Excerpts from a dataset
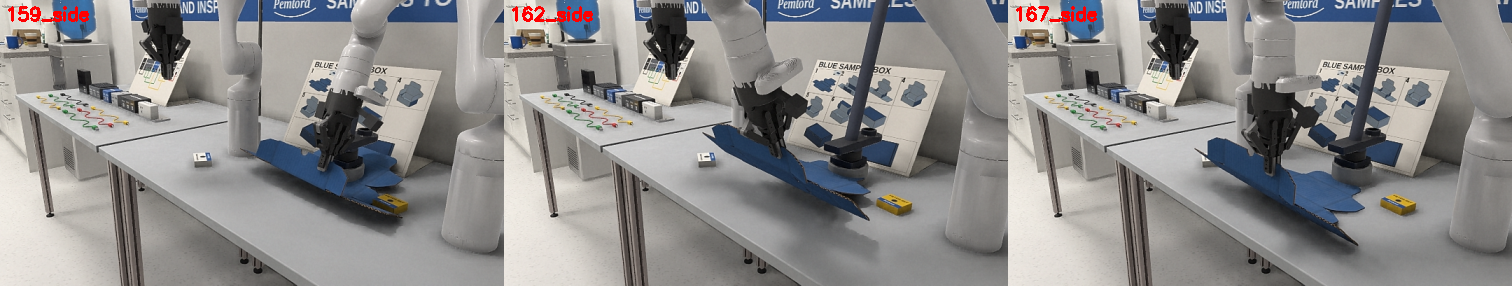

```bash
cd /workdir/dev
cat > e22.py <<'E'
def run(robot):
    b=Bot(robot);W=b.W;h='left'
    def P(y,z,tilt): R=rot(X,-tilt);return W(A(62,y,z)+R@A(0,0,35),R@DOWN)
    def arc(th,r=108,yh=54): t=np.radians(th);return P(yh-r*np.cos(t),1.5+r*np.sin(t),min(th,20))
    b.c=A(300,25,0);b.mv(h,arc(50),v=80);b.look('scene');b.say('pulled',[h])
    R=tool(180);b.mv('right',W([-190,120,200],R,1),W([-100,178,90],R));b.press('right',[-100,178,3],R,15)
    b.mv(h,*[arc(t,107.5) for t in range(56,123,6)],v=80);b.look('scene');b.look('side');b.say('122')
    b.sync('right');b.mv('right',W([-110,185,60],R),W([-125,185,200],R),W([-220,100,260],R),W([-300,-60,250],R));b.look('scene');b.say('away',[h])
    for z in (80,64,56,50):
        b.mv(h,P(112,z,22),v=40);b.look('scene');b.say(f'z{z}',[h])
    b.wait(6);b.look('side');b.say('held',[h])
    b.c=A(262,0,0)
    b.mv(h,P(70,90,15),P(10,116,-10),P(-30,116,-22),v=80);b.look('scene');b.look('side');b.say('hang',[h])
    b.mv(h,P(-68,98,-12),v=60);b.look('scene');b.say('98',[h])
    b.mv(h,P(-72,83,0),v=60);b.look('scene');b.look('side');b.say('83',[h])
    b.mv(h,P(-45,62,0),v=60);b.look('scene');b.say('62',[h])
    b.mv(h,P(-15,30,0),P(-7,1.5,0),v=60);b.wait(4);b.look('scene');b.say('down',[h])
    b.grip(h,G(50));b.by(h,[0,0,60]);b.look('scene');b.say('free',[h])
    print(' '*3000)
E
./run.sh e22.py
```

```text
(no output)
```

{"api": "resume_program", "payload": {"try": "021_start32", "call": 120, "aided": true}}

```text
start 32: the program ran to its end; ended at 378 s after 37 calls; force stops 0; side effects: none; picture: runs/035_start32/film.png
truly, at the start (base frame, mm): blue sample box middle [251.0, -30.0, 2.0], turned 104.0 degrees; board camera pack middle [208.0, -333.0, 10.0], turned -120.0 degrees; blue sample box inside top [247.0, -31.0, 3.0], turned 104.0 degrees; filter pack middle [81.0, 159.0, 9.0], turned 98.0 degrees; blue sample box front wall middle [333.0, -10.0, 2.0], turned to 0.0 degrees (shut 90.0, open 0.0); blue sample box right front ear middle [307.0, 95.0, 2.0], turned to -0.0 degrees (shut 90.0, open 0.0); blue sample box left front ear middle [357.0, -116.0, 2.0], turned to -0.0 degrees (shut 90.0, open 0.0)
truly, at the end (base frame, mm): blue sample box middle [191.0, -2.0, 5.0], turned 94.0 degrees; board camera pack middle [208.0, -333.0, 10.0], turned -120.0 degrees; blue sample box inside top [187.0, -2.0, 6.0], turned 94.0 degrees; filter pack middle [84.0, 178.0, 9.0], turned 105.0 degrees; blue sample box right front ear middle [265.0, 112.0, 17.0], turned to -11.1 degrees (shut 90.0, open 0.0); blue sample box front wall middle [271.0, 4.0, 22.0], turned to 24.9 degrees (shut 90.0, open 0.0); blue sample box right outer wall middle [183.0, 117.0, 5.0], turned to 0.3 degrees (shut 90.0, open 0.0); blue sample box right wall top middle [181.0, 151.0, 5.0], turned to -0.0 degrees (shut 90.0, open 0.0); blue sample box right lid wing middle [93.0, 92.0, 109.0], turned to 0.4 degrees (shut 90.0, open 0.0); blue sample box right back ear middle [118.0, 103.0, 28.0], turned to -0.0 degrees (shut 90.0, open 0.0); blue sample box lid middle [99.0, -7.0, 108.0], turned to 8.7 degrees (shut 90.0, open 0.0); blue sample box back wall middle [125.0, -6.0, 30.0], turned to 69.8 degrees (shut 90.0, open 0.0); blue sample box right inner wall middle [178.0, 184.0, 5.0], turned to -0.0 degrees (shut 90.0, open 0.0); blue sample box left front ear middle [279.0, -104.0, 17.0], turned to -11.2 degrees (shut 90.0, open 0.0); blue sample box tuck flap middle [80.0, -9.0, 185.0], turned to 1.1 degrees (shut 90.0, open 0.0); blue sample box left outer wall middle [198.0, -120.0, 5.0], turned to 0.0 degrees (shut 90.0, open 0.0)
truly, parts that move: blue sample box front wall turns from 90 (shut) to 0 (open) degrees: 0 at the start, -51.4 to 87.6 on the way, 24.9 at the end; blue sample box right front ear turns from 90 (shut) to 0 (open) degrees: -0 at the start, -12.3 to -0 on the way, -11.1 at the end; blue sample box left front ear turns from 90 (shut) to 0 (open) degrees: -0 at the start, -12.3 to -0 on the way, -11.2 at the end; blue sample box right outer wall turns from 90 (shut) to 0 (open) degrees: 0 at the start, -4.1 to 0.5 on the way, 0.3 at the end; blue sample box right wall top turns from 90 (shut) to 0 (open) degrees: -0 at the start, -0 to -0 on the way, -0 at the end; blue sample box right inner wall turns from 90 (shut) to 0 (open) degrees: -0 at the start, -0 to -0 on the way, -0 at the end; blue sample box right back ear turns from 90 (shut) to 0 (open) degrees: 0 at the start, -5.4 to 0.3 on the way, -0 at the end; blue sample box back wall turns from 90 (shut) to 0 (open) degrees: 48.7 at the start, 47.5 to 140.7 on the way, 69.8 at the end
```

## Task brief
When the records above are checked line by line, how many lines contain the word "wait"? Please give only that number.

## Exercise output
2